The depiction of the Crown in the movie could be seen as generous, given the long history of atrocities. Iti, who was convicted on firearms charges after the raids and sentenced to two-and-a-half years’ prison, says jail didn’t affect his state of mind.

“Jail is a mindset. I've never been in that state of mind even when I was in jail,” he says.

“You have to know your mind, when to pull back and then sometimes when you have to come back a bit in. I used my time there [in prison] for art and helping prisoners. During our protest years we were challenging the state but we were also seeing our own people go against us. That’s colonisation – you don’t have to go to jail to be in jail because it’s about your mindset.”

Although the movie’s name, Muru, means forgiveness it doesn’t mean all of Tūhoe forgive the actions on that day. But it doesn’t mean they want to stay rooted to anger and not progress forward. The movie is not just about telling the narrative, it’s also a healing tool.

“I think it's time to settle the dust down, because we can't develop and move when the dust is still out there and the space becomes very cloudy so you have to wait for it to calm down,” he says.

“There are several layers of that and it becomes a breathing exercise. You have to be able to breathe and when it's too cloudy you can't breathe in it, because you get suffocated, and you put yourself in a little wee bubble.

“So we have got to clear it away so that we can start seeing each other. So we're not just dealing with the brain, you're dealing with every particle of yourself. From what makes us? What brought us here? What is the purpose? So those are all part of these layers. It's important for us to go back through the ancient times because that's where the future is. And then we bring that, and we might have to rewrite it, reshape it and put another form into it.

“So there's always room for changes in developing in that way. So it’s very important for us even more so today in telling our story and using that as a vehicle to heal ourselves and move forward from that together - everyone together.”

Giving voice

Iti says the movie is one of hope for Māori: “That we have a voice out there.”

And the movie is for everyone, not just tangata whenua.

He hopes Pākehā will watch it too.

“I think it's good for them. It's also for them as well,” he says.

“I think it's important for them, too. You know, they can have their tangi with it, they can have their anger or feel whakamā about it, you know, all of that. They need a place to be able to talk about it.
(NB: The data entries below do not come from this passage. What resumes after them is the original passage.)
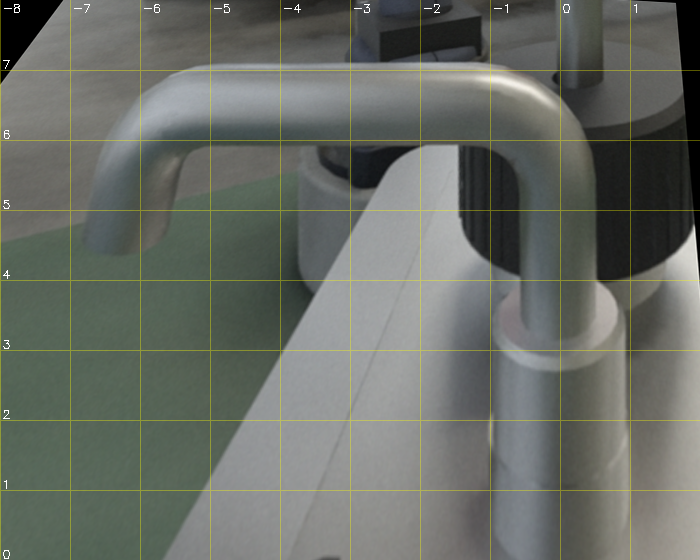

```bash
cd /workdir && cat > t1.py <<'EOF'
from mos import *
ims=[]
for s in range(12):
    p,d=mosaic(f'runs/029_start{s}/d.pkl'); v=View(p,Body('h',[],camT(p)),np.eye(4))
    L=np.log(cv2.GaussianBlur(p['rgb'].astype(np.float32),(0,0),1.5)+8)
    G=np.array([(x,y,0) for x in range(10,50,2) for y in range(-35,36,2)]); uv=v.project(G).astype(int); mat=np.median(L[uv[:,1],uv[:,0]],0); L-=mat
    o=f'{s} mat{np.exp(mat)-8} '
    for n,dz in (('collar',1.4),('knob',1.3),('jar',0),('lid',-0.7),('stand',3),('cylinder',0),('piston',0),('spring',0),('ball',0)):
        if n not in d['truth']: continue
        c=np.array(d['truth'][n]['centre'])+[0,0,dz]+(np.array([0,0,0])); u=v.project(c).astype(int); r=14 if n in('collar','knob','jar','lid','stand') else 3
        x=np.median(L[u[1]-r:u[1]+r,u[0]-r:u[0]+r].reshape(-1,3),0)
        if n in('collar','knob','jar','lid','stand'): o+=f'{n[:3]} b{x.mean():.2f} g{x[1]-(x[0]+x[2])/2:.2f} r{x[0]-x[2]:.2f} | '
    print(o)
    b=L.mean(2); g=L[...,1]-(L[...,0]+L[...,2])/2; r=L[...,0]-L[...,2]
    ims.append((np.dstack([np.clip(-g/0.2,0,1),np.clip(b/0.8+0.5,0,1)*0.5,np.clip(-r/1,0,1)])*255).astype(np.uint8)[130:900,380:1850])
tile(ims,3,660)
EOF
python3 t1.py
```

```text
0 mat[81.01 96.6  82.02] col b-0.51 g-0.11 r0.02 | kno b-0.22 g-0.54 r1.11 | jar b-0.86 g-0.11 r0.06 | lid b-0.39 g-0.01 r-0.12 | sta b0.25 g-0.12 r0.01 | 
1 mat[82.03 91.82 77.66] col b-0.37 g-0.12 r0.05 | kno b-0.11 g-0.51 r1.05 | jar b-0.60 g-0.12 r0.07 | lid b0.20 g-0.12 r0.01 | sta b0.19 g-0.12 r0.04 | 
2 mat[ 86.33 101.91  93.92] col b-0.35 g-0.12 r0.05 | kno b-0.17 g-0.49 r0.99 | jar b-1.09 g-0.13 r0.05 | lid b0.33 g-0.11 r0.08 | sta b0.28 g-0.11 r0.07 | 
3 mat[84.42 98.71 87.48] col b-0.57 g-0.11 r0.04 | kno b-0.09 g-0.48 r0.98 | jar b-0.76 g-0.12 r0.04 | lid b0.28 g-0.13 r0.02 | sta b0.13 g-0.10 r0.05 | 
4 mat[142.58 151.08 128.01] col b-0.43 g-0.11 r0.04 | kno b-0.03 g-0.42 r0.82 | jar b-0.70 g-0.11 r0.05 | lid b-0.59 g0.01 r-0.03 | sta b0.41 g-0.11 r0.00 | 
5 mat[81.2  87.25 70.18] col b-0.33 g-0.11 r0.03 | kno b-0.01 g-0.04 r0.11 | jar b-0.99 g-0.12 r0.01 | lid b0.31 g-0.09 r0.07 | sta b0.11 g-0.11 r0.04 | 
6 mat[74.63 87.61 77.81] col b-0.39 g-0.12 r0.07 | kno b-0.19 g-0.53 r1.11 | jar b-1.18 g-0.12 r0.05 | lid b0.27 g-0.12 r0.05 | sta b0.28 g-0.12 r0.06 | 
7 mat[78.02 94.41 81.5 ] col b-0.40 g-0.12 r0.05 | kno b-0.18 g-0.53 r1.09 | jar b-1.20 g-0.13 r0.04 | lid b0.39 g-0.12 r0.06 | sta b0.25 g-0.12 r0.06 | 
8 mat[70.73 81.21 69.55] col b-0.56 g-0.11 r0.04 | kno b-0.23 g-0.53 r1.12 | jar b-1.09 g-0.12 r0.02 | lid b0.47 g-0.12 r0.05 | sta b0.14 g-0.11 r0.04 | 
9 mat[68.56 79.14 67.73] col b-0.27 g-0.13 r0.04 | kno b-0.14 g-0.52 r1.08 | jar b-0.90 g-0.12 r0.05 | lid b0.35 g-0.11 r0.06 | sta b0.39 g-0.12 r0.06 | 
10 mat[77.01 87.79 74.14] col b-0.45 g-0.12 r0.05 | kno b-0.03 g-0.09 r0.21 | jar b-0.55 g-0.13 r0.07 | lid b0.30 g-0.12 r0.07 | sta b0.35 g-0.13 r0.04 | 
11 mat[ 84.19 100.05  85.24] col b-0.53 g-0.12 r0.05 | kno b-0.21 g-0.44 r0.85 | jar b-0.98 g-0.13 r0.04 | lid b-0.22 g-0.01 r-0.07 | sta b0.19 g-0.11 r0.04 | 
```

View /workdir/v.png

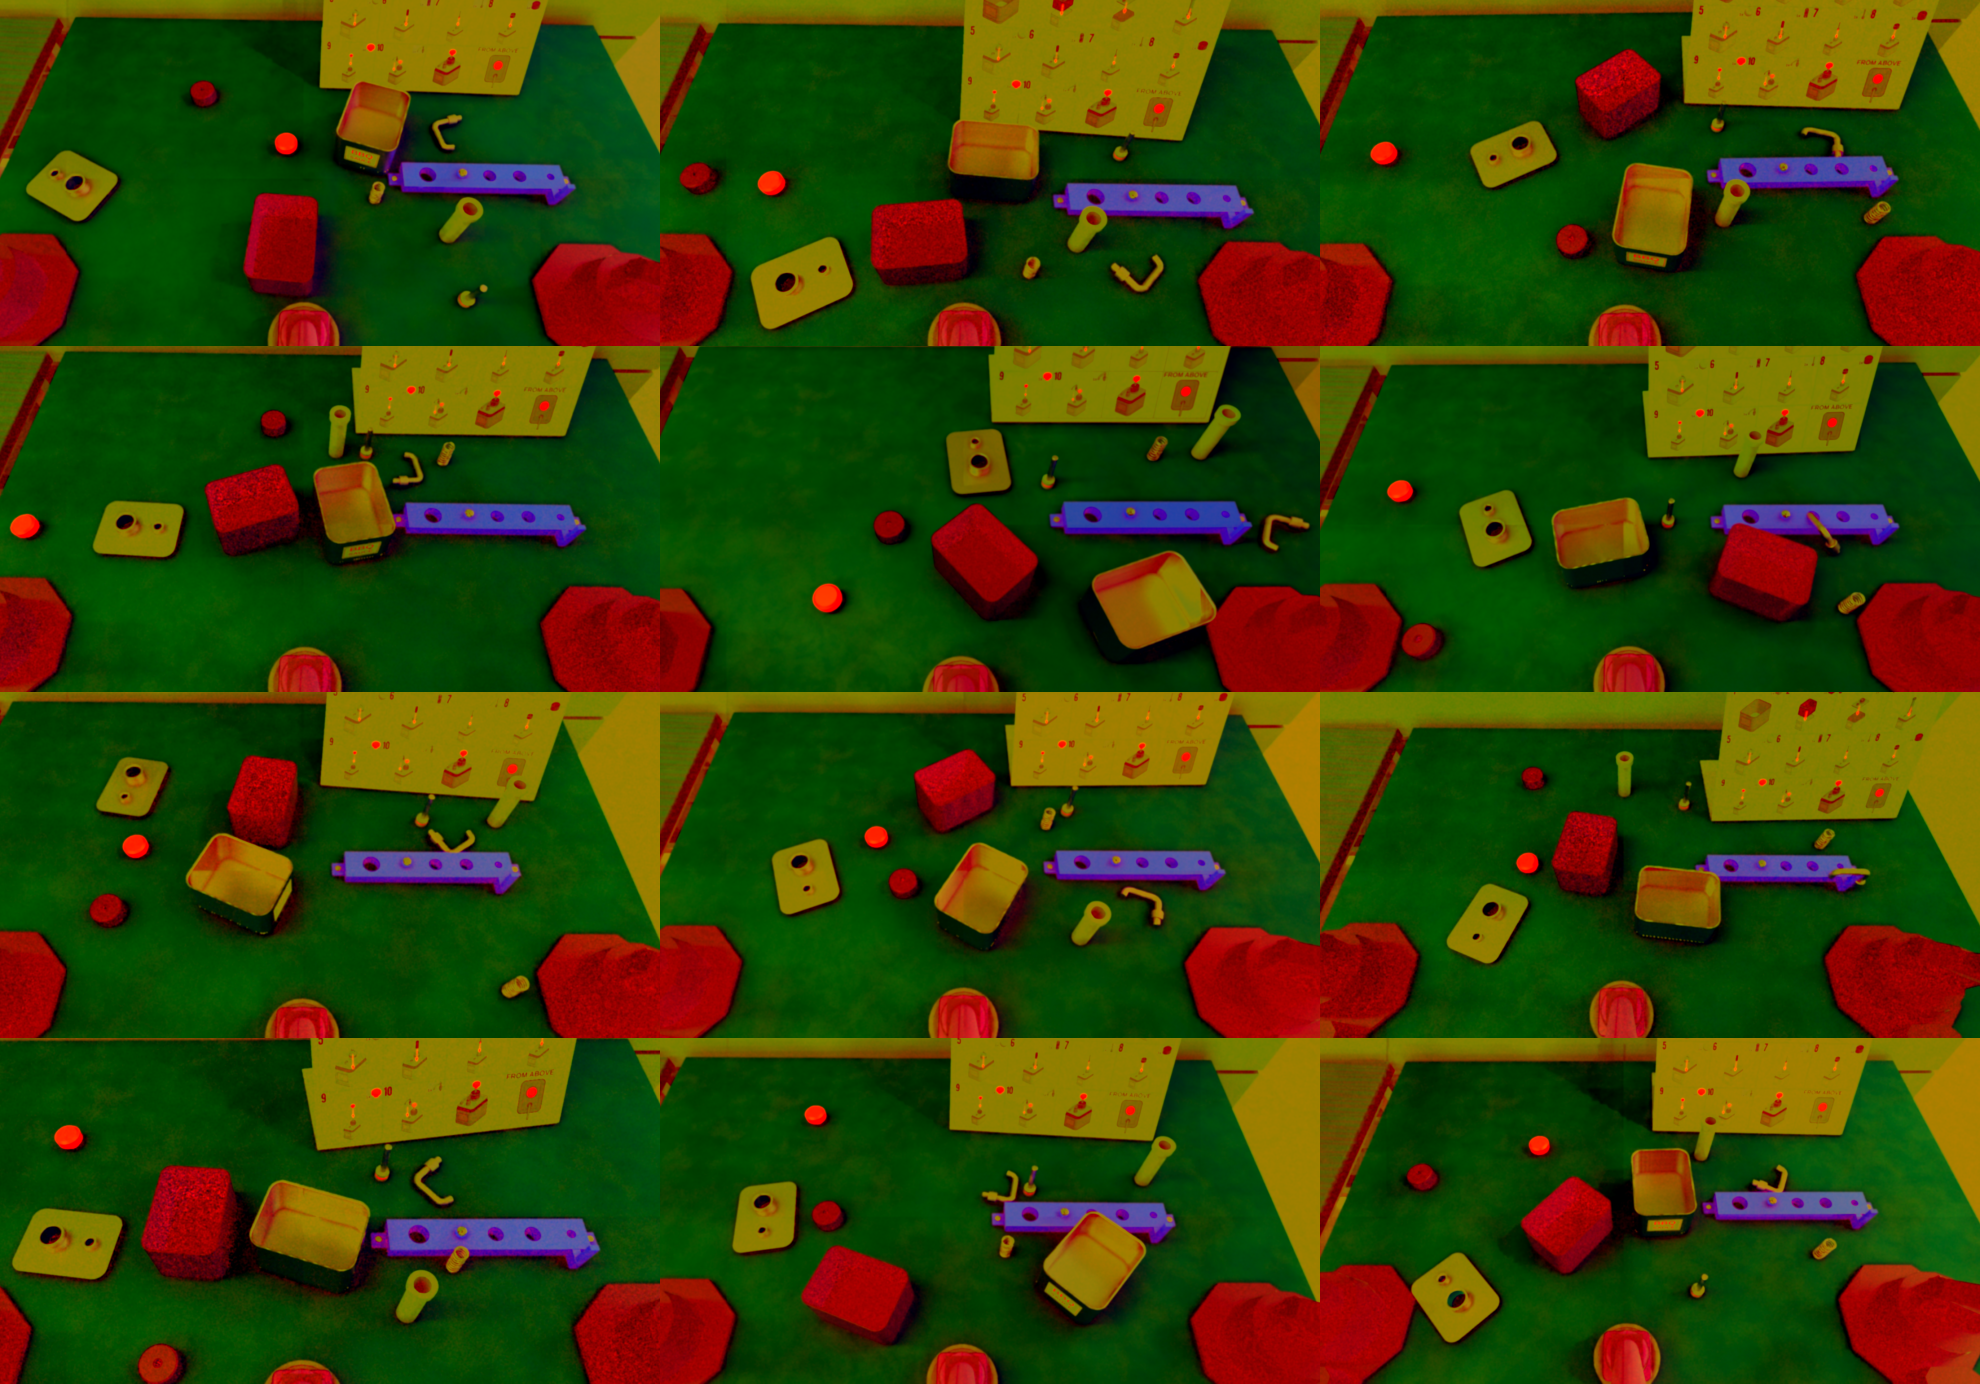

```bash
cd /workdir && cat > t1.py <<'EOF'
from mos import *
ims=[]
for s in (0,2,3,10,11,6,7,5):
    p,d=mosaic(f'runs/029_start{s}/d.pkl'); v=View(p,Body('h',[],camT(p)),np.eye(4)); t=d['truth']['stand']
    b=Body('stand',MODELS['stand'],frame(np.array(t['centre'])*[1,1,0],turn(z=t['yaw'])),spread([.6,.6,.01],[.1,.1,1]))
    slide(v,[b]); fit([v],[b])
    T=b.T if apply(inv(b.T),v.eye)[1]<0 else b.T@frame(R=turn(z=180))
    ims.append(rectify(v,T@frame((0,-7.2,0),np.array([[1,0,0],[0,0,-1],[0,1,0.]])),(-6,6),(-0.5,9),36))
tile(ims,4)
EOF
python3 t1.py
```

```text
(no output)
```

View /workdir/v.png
People often do talk to me about these things, you know, about racism within their own whānau.”

Iti spent time, prior to the movie getting under way, talking to whānau who were affected by the raids and their feelings on making a movie.

“It had to be a collective decision that we were going to do this. I had those conversations with everyone a year or two before the movie was made and if they felt OK about it. And they were really quite open about it and were part of the cast. We had to be all in it together because it was made in the village.They were involved from the start.”

So where to now for the man with one of the most recognisable faces in Aotearoa?

“I’m still working fulltime as an artist, I’m doing painting and sculptures and that’s ongoing for two to three years,” Iti says.

“I’m conscious of the short span of time, I’m in my 70s and I want it to stretch out for the next decade. I'm happy about that and that’s a bonus. I’ve got another nine more years to get to that stage.”

As the non-mediocre man prepares to depart the flash digs on Karangahape Rd, he leaves with a parting shot.

“Freedom,” he says.

“Now I know what freedom is, freedom for me now at my age is being able to do what I want to do. My whole life really was about putting my head on the block for everyone else. I think about what I am leaving behind and, for me, freedom is also about leaving a legacy for myself, my whānau, my hāpu and my iwi.”

Muru opens in cinemas nationwide on September 1.